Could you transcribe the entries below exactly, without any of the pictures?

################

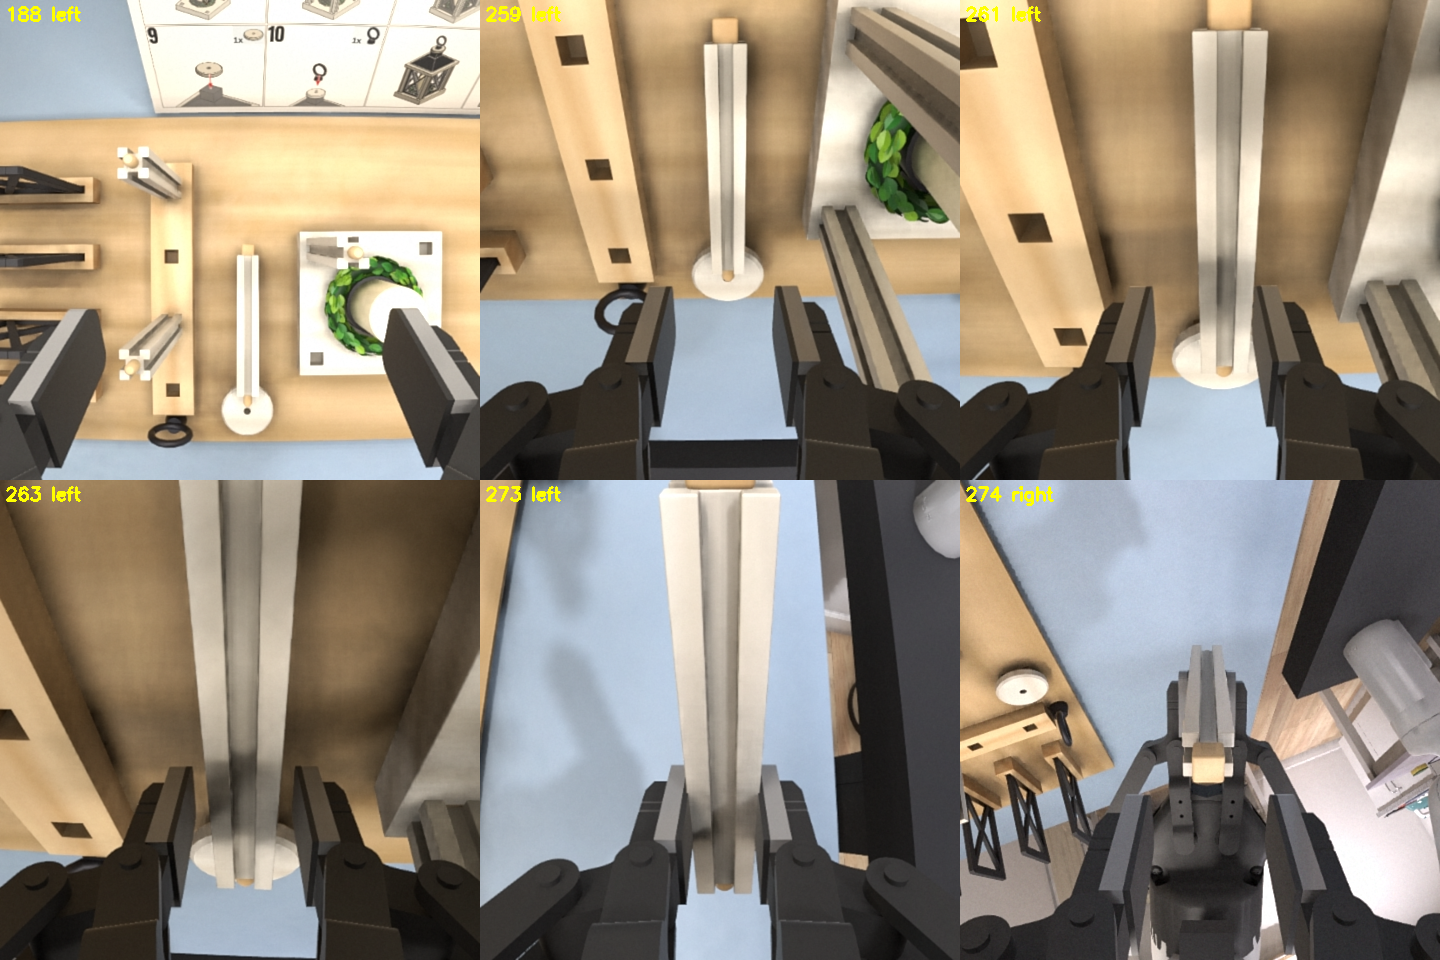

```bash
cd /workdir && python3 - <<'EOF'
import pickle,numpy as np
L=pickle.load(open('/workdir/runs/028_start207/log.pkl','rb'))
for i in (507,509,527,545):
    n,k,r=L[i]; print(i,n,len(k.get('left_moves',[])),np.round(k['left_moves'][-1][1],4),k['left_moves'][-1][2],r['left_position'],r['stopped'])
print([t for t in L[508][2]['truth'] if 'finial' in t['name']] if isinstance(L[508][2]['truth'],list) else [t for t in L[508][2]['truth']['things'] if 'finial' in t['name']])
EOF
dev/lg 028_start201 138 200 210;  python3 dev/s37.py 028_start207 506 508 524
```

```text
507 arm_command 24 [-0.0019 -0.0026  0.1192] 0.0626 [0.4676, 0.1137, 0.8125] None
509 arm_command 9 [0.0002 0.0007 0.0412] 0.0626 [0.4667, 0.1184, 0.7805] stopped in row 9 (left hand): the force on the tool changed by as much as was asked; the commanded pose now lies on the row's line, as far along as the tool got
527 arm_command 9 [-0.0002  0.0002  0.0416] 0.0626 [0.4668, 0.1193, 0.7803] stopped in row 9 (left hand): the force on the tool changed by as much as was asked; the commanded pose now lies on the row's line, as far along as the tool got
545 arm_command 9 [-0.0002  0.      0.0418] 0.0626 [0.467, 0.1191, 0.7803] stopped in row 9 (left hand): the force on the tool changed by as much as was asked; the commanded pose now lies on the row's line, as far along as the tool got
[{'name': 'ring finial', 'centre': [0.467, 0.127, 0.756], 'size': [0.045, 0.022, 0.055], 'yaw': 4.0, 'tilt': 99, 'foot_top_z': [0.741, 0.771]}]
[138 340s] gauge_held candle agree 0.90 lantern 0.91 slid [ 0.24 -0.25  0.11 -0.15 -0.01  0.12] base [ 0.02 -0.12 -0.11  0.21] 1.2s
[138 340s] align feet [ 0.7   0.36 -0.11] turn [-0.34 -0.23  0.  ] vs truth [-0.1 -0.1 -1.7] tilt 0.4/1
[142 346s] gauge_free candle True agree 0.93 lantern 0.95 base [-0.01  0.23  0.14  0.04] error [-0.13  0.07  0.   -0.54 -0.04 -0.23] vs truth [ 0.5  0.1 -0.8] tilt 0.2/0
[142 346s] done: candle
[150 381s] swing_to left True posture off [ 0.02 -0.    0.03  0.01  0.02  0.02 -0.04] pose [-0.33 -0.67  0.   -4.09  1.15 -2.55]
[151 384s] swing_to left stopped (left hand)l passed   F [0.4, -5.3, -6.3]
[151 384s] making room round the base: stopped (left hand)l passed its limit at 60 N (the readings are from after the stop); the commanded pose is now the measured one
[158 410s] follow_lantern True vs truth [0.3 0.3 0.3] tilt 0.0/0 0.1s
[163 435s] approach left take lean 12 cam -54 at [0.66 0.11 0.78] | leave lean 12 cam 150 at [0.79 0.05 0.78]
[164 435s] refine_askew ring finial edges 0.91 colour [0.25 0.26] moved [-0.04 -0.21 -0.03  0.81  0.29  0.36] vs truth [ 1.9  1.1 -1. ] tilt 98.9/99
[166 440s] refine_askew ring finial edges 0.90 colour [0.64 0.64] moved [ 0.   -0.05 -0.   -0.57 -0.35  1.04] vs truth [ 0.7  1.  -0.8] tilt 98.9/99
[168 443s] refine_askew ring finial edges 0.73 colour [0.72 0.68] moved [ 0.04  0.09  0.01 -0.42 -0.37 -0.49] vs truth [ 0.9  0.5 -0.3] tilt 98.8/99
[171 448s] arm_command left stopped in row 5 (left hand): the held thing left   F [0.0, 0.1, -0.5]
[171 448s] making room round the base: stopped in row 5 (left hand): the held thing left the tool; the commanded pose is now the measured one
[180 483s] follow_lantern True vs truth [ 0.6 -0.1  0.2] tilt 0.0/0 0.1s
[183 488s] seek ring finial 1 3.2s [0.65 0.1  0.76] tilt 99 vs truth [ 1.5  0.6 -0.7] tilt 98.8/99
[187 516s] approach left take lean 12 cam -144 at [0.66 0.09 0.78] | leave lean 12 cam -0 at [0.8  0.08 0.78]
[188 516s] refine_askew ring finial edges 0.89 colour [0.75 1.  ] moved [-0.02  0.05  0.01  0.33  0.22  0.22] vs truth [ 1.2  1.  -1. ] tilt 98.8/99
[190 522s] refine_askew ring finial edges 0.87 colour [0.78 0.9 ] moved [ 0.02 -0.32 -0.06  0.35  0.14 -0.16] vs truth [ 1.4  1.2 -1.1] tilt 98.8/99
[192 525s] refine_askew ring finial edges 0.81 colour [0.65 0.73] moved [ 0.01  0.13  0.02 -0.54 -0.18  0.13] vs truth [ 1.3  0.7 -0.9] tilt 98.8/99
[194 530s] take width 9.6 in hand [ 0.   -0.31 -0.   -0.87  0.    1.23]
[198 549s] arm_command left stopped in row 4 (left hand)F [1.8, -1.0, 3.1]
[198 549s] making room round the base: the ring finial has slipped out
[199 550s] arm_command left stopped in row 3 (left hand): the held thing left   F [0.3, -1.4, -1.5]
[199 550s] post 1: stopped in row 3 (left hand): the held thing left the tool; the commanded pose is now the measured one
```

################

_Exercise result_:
```bash
cd /workdir && python3 - <<'EOF'
import pickle,numpy as np
L=pickle.load(open('/workdir/runs/028_start207/log.pkl','rb'))
for i in (507,509,527,545):
    n,k,r=L[i]; print(i,n,len(k.get('left_moves',[])),np.round(k['left_moves'][-1][1],4),k['left_moves'][-1][2],r['left_position'],r['stopped'])
print([t for t in L[508][2]['truth'] if 'finial' in t['name']] if isinstance(L[508][2]['truth'],list) else [t for t in L[508][2]['truth']['things'] if 'finial' in t['name']])
EOF
dev/lg 028_start201 138 200 210;  python3 dev/s37.py 028_start207 506 508 524
```

```text
507 arm_command 24 [-0.0019 -0.0026  0.1192] 0.0626 [0.4676, 0.1137, 0.8125] None
509 arm_command 9 [0.0002 0.0007 0.0412] 0.0626 [0.4667, 0.1184, 0.7805] stopped in row 9 (left hand): the force on the tool changed by as much as was asked; the commanded pose now lies on the row's line, as far along as the tool got
527 arm_command 9 [-0.0002  0.0002  0.0416] 0.0626 [0.4668, 0.1193, 0.7803] stopped in row 9 (left hand): the force on the tool changed by as much as was asked; the commanded pose now lies on the row's line, as far along as the tool got
545 arm_command 9 [-0.0002  0.      0.0418] 0.0626 [0.467, 0.1191, 0.7803] stopped in row 9 (left hand): the force on the tool changed by as much as was asked; the commanded pose now lies on the row's line, as far along as the tool got
[{'name': 'ring finial', 'centre': [0.467, 0.127, 0.756], 'size': [0.045, 0.022, 0.055], 'yaw': 4.0, 'tilt': 99, 'foot_top_z': [0.741, 0.771]}]
[138 340s] gauge_held candle agree 0.90 lantern 0.91 slid [ 0.24 -0.25  0.11 -0.15 -0.01  0.12] base [ 0.02 -0.12 -0.11  0.21] 1.2s
[138 340s] align feet [ 0.7   0.36 -0.11] turn [-0.34 -0.23  0.  ] vs truth [-0.1 -0.1 -1.7] tilt 0.4/1
[142 346s] gauge_free candle True agree 0.93 lantern 0.95 base [-0.01  0.23  0.14  0.04] error [-0.13  0.07  0.   -0.54 -0.04 -0.23] vs truth [ 0.5  0.1 -0.8] tilt 0.2/0
[142 346s] done: candle
[150 381s] swing_to left True posture off [ 0.02 -0.    0.03  0.01  0.02  0.02 -0.04] pose [-0.33 -0.67  0.   -4.09  1.15 -2.55]
[151 384s] swing_to left stopped (left hand)l passed   F [0.4, -5.3, -6.3]
[151 384s] making room round the base: stopped (left hand)l passed its limit at 60 N (the readings are from after the stop); the commanded pose is now the measured one
[158 410s] follow_lantern True vs truth [0.3 0.3 0.3] tilt 0.0/0 0.1s
[163 435s] approach left take lean 12 cam -54 at [0.66 0.11 0.78] | leave lean 12 cam 150 at [0.79 0.05 0.78]
[164 435s] refine_askew ring finial edges 0.91 colour [0.25 0.26] moved [-0.04 -0.21 -0.03  0.81  0.29  0.36] vs truth [ 1.9  1.1 -1. ] tilt 98.9/99
[166 440s] refine_askew ring finial edges 0.90 colour [0.64 0.64] moved [ 0.   -0.05 -0.   -0.57 -0.35  1.04] vs truth [ 0.7  1.  -0.8] tilt 98.9/99
[168 443s] refine_askew ring finial edges 0.73 colour [0.72 0.68] moved [ 0.04  0.09  0.01 -0.42 -0.37 -0.49] vs truth [ 0.9  0.5 -0.3] tilt 98.8/99
[171 448s] arm_command left stopped in row 5 (left hand): the held thing left   F [0.0, 0.1, -0.5]
[171 448s] making room round the base: stopped in row 5 (left hand): the held thing left the tool; the commanded pose is now the measured one
[180 483s] follow_lantern True vs truth [ 0.6 -0.1  0.2] tilt 0.0/0 0.1s
[183 488s] seek ring finial 1 3.2s [0.65 0.1  0.76] tilt 99 vs truth [ 1.5  0.6 -0.7] tilt 98.8/99
[187 516s] approach left take lean 12 cam -144 at [0.66 0.09 0.78] | leave lean 12 cam -0 at [0.8  0.08 0.78]
[188 516s] refine_askew ring finial edges 0.89 colour [0.75 1.  ] moved [-0.02  0.05  0.01  0.33  0.22  0.22] vs truth [ 1.2  1.  -1. ] tilt 98.8/99
[190 522s] refine_askew ring finial edges 0.87 colour [0.78 0.9 ] moved [ 0.02 -0.32 -0.06  0.35  0.14 -0.16] vs truth [ 1.4  1.2 -1.1] tilt 98.8/99
[192 525s] refine_askew ring finial edges 0.81 colour [0.65 0.73] moved [ 0.01  0.13  0.02 -0.54 -0.18  0.13] vs truth [ 1.3  0.7 -0.9] tilt 98.8/99
[194 530s] take width 9.6 in hand [ 0.   -0.31 -0.   -0.87  0.    1.23]
[198 549s] arm_command left stopped in row 4 (left hand)F [1.8, -1.0, 3.1]
[198 549s] making room round the base: the ring finial has slipped out
[199 550s] arm_command left stopped in row 3 (left hand): the held thing left   F [0.3, -1.4, -1.5]
[199 550s] post 1: stopped in row 3 (left hand): the held thing left the tool; the commanded pose is now the measured one
```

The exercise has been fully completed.